The Technium

Undetectable Technology


[Translations: Japanese]

Karl Schroeder, science fiction author of the novel Permanence, writes about the Fermi Paradox. The Fermi Paradox says that if there is an infinite universe there must be an infinite number of civilizations at advance stages that would emit evidence of their presence, but as far as we see in any direction, there are none. The skies should be full of aliens, but are not. Why not?

Schroeder’s explanation is a re-phrasing of Arthur C. Clarke’s famous declaration that “any sufficiently advanced technology is indistinguishable from magic.” Schroeder’s declares:

Any sufficiently advanced technology is indistinguishable from Nature. Basically, either advanced alien civilizations don’t exist, or we can’t see them because they are indistinguishable from natural systems. I vote for the latter.

That is interesting and a very plausible answer.
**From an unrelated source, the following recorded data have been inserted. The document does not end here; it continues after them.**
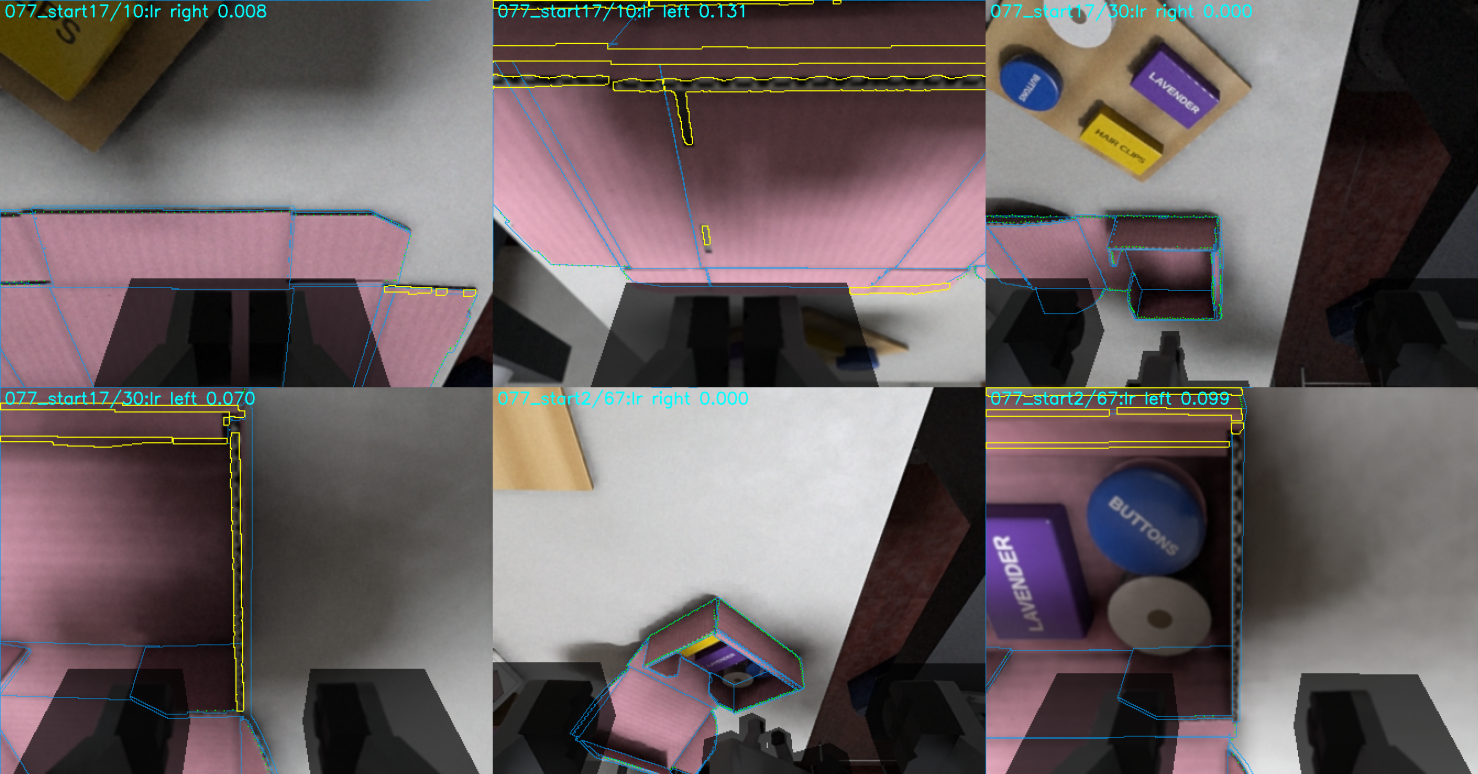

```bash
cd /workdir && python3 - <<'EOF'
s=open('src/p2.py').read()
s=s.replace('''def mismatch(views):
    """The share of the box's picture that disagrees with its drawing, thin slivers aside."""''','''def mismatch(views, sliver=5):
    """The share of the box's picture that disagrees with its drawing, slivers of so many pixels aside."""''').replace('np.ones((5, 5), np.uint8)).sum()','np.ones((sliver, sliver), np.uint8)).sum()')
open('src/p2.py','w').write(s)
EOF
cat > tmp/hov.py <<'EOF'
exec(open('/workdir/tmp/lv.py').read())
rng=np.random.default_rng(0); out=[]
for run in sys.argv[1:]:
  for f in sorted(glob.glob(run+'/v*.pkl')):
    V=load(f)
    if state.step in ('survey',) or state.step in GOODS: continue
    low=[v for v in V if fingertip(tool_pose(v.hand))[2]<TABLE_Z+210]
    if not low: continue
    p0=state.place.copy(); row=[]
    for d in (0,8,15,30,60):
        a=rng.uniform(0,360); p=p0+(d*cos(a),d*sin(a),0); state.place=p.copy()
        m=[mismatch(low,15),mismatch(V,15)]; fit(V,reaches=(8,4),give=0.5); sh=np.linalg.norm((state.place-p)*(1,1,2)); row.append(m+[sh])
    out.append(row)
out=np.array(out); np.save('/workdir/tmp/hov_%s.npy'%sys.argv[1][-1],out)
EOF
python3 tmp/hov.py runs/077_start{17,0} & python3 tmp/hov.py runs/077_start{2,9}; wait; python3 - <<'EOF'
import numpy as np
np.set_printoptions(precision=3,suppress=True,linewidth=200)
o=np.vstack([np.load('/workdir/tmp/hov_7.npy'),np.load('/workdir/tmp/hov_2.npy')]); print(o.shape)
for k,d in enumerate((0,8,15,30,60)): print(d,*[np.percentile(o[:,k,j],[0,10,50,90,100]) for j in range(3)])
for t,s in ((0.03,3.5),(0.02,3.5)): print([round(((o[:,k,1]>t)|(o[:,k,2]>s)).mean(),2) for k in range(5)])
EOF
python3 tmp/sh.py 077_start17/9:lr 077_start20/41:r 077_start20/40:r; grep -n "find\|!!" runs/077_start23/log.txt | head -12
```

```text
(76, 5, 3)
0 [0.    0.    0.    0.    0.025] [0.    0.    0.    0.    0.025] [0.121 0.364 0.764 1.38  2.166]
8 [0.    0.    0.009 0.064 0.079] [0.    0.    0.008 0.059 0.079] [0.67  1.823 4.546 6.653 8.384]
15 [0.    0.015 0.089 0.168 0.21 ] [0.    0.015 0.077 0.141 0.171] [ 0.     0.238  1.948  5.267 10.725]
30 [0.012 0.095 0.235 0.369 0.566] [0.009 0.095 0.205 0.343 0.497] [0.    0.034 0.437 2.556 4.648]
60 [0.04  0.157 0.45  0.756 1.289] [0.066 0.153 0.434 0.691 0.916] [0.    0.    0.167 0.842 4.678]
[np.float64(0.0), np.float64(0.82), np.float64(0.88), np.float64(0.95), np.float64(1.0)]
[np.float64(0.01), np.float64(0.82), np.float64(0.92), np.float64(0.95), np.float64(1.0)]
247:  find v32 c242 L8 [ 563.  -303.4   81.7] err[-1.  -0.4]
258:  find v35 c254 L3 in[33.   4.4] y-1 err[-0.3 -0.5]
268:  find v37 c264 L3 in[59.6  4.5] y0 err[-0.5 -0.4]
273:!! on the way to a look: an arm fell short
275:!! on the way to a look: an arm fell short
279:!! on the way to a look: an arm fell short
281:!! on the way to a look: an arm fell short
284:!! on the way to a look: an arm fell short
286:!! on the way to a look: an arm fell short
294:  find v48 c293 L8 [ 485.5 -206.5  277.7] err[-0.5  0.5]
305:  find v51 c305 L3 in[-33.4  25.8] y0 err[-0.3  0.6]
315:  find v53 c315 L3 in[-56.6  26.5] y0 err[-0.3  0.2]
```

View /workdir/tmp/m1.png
Basically, we can’t detect really advance civilizations because their technology is so advanced that is operates in harmony with a planet, and it uses some kind of communication that looks like natural radiation, etc., to such an extant that it appears to not be there. The civilization acquires a sort of natural technological camouflage. Think Pandora in Avatar.
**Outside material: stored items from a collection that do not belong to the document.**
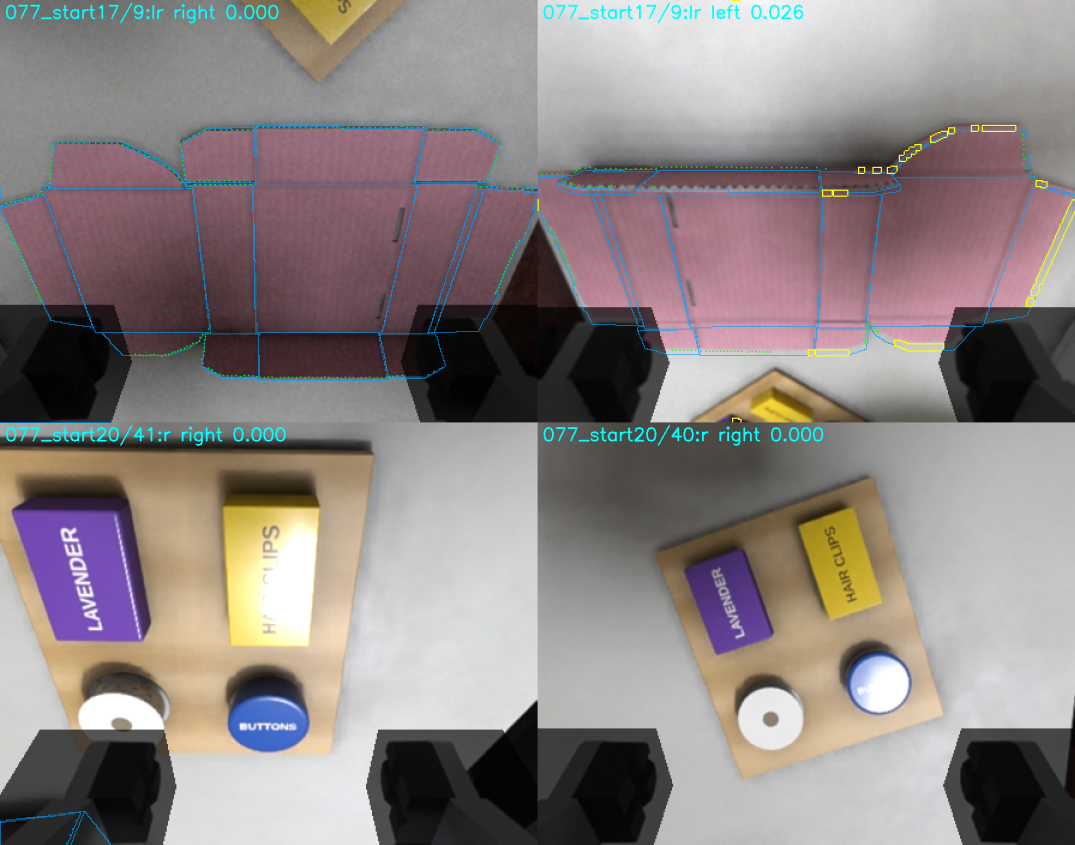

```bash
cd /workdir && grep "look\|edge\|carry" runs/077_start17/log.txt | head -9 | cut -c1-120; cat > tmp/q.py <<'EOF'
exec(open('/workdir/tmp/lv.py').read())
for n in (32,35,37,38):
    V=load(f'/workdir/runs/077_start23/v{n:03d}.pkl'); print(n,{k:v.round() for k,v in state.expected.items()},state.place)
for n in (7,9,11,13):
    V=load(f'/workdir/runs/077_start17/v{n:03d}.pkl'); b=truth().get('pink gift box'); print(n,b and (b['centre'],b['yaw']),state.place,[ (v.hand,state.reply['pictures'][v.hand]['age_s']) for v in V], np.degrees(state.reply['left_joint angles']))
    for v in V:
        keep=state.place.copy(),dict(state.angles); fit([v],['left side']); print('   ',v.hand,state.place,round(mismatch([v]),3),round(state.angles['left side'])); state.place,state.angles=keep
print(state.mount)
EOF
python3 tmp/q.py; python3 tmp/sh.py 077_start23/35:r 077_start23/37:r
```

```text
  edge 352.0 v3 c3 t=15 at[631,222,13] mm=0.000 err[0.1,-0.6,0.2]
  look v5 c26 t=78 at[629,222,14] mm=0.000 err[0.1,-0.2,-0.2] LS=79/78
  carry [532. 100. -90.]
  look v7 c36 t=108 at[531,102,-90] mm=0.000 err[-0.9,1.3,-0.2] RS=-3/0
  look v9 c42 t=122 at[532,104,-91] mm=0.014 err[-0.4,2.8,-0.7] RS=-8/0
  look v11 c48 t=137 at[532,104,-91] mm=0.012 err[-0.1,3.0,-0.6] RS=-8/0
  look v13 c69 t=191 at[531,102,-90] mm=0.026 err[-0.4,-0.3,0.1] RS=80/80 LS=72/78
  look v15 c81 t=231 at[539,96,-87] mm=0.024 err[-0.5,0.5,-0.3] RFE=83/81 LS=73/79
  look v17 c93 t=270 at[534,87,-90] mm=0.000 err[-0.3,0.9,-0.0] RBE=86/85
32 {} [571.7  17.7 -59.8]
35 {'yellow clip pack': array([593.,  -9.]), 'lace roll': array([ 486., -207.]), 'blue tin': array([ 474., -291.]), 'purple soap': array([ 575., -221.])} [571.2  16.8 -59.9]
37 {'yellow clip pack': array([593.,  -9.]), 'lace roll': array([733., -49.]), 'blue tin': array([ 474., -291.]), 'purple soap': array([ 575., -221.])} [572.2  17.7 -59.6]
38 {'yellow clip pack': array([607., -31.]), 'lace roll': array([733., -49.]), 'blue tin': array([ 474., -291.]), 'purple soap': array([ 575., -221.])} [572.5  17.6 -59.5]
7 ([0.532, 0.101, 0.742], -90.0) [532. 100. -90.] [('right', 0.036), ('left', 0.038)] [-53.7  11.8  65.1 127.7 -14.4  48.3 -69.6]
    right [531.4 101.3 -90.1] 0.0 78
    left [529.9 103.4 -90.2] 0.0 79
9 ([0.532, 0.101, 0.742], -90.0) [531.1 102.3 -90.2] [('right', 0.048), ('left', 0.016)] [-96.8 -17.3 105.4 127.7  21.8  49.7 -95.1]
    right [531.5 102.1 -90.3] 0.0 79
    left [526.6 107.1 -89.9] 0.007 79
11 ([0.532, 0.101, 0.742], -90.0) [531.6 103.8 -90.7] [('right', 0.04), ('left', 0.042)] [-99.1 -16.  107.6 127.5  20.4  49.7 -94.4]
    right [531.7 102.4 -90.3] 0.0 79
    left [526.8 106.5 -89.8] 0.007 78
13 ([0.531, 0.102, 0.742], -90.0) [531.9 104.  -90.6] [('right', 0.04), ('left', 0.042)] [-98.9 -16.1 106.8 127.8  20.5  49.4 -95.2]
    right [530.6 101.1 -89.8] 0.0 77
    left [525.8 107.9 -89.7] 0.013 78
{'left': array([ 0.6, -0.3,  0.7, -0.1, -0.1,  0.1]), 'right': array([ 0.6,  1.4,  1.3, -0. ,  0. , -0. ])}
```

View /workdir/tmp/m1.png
Green Planet by ivanraposo

[Green Planet image by Ivan Raposo]

But what Schroeder says afterwards is even more profound in terms of the technium.

If the Fermi Paradox is a profound question, then this answer is equally profound. It amounts to saying that the universe provides us with a picture of the ultimate end-point of technological development. In the Great Silence, we see the future of technology, and it lies in achieving greater and greater efficiencies, until our machines approach the thermodynamic equilibria of their environment, and our economics is replaced by an ecology where nothing is wasted. After all, SETI is essentially a search for technological waste products: waste heat, waste light, waste electromagnetic signals. We merely have to posit that successful civilizations don’t produce such waste, and the failure of SETI is explained.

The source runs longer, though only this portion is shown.